Additional information

Experimental data from subacute repeated dose toxicity by the oral route studies are available. Testing on other routes and subchronic repeated dose toxicity has been waived in accordance with column 2 restrictions.

First, as a pre-test, the repeated dose toxicity by oral route was investigated in a GLP-compliant study (Dunster 2011, Harlan Report no. 41103272) using male and female albino Wistar rats according to a protocol comparable to the U.S. NTP 14-Day Toxicity Protocol standards. No difference to the control was observed after 14 d exposure at concentrations up to 1000 mg/kg bw per d, the limit test value recommended by OECD TG 407 (2008). Therefore the dose regimen in definitive study was chosen up to this limit.

Then, the repeated dose toxicity by oral route was investigated in a GLP-compliant study (Dunster & Watson 2012, Harlan Report no. 41103273) using male and female Wistar rats according to the EU B.7 (2008), OECD TG 407 (2008) and OPPTS 870.3050 (2000) protocols and compliant to the Japanese METI, MHLW and MOE Guidelines (2003). The experiment is deemed valid, conclusive and thus suitable for assessment without restrictions. The submission item was administered by gavage to three groups, each of five male and five female Wistar rats, for twenty-eight consecutive days, at dose levels of 30, 300 and 1000 mg/kg bw per d. A control group of five males and five females was treated with vehicle alone (arachis oil BP). Two recovery groups, each of five males and five females, were treated with the high dose (1000 mg/kg bw per d) or the vehicle alone for twenty-eight consecutive days and then maintained without treatment for a further 14 d. Clinical signs, body weight change and food and water consumption were monitored during the study. Haematology, blood chemistry and urinalysis were evaluated for all non-recovery group animals at the end of the treatment period and for all recovery group animals at the end of the treatment-free period. There were no unscheduled deaths during the study and no clinically observed signs of toxicity were detected. The behavioural assessment revealed no treatment-related changes and there were no toxicologically significant changes in functional performance. The sensory reactivity and the body weight development were not different in treated animals when compared to controls and food and water consumption showed as well no intergroup differences. The haematological investigation, blood chemistry and urinalysis showed no toxicologically significant effects in the parameters examined. The organ weights were comparable between treatments and control and finally no toxicologically significant macroscopic abnormalities were detected during the Necropsy and Histopathology. In conclusion the administration of the submission item up to a dose of 1000 mg/kg bw per d, did not result in any toxicologically significant effects. No actual NOAEL could be established as no effects up to the maximum dose level recommended by the test guidance was recorded. This result supports the assumption of absence of a specific mode of action and thus baseline toxicity can be assumed.

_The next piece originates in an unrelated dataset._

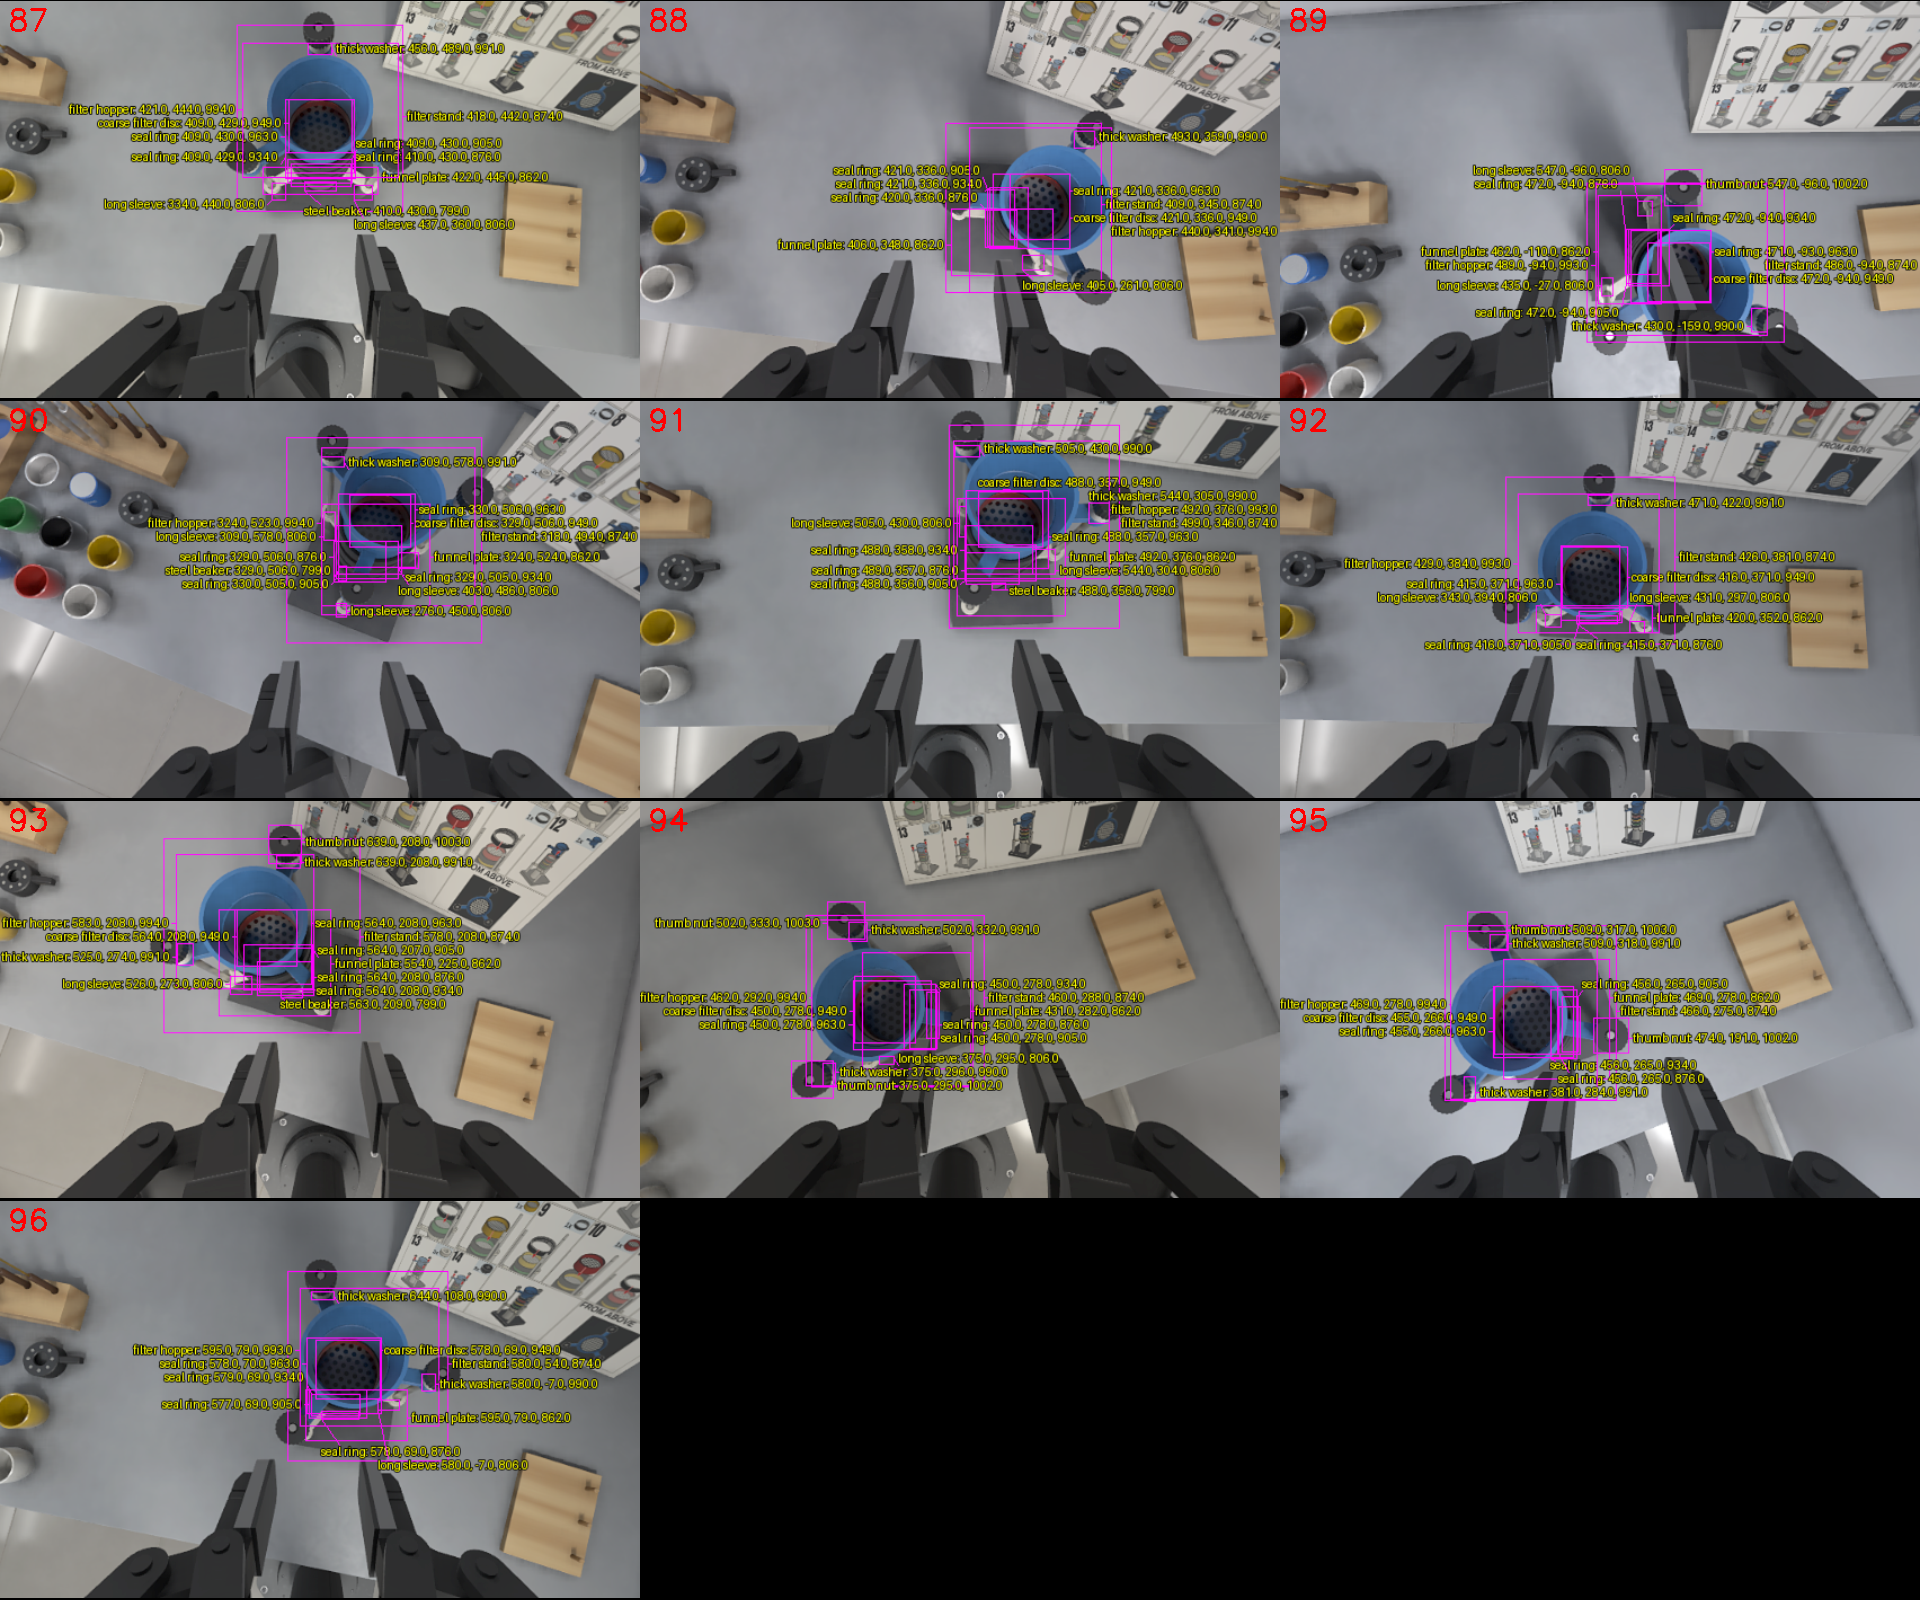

No experimental data from a study on repeated dose toxicity by inhalation are available. Testing has been waived in accordance with column 2 restrictions. In view of the low vapour pressure (0.00043 Pa at 25 °C, Tremain & Atwal 2011, Harlan Report no. 41103264) leading to low volatilization and the expected absence of airborne forms of the submission item in the supported uses, inhalation is deemed an irrelevant route.

No experimental data from a study on repeated dose toxicity by dermal route are available. Testing has been waived in accordance with column 2 restrictions. According to the recommended risk mitigation measurements repeated or regular skin contact is unlikely and the high lipophilicity level (Log Kow > 9.4, Fox & White 2012, Harlan Report no. 41103263) represents an absorption barrier.


Justification for selection of repeated dose toxicity via oral route - systemic effects endpoint:
The study of Dunster & Watson (2012, Harlan Report no. 41103273) represents the only available experimental data collected in accordance with an adequate guideline.

Justification for classification or non-classification

Based on the available data, the submission item is not classified.